It's Morning Edition from NPR News. Good morning. I'm Steve Inskeep. Here's a prediction that might be useful: "Some of what you're about to hear may turn out to be wrong." That warning comes from Daniel Franklin, our next guest. He's the editor of a collection of predictions called "The World in 2009." It's compiled by The Economist Magazine, and it tackles important subjects - like the financial crisis, global warming, the balance of power around the world - and it also goes out on a limb with some offbeat predictions, including a prediction about the English language.
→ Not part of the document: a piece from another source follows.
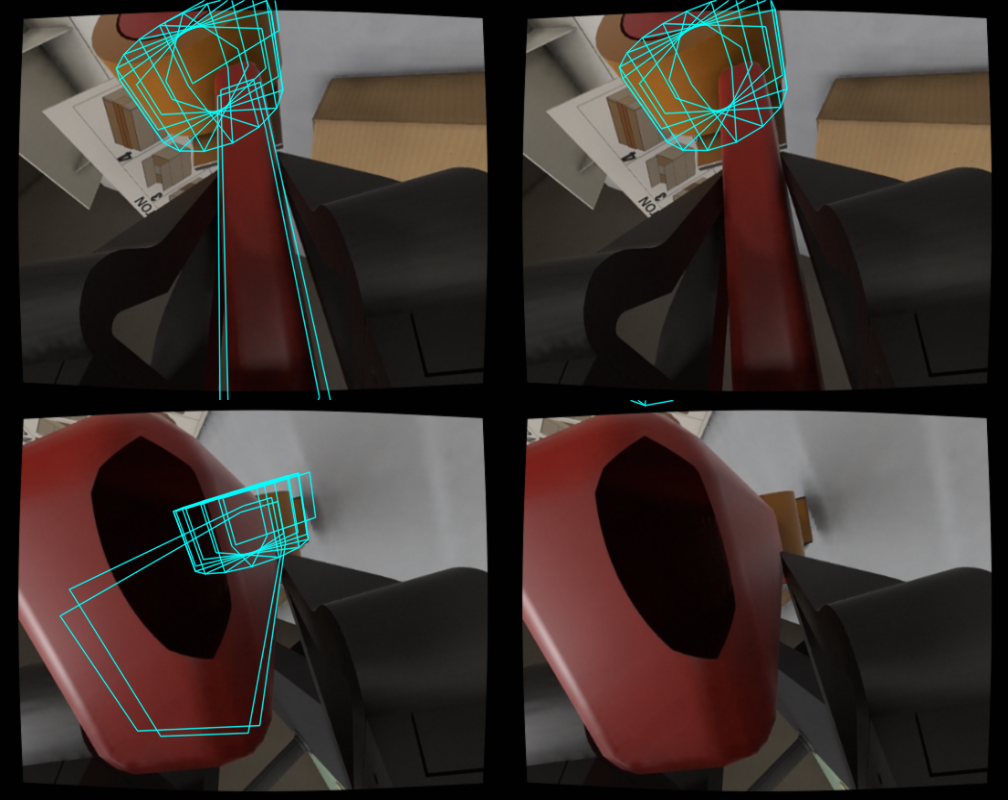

Mr. DANIEL FRANKLIN (Executive Director, The Economist): There's a faintly spurious claim by one particular outfit that says that the English language will reach a million words in 2009, and of course, we have a bit of fun with this, because, who's counting, after all? It's very difficult to say how many words there are in the English language, and of course, what is a word? Do you call is, was, were, one word, or is it several words?

(Soundbite of laughter)

Mr. FRANKLIN: And when does a word become English? You know, if it's commonly used in French and...

INSKEEP: Touche.

Mr. FRANKLIN: Indian and so on.

INSKEEP: Well, I'd love to know how somebody managed to predict that it would be in April of 2009 - in fact, they give a date, April 29th - that the millionth will be coined.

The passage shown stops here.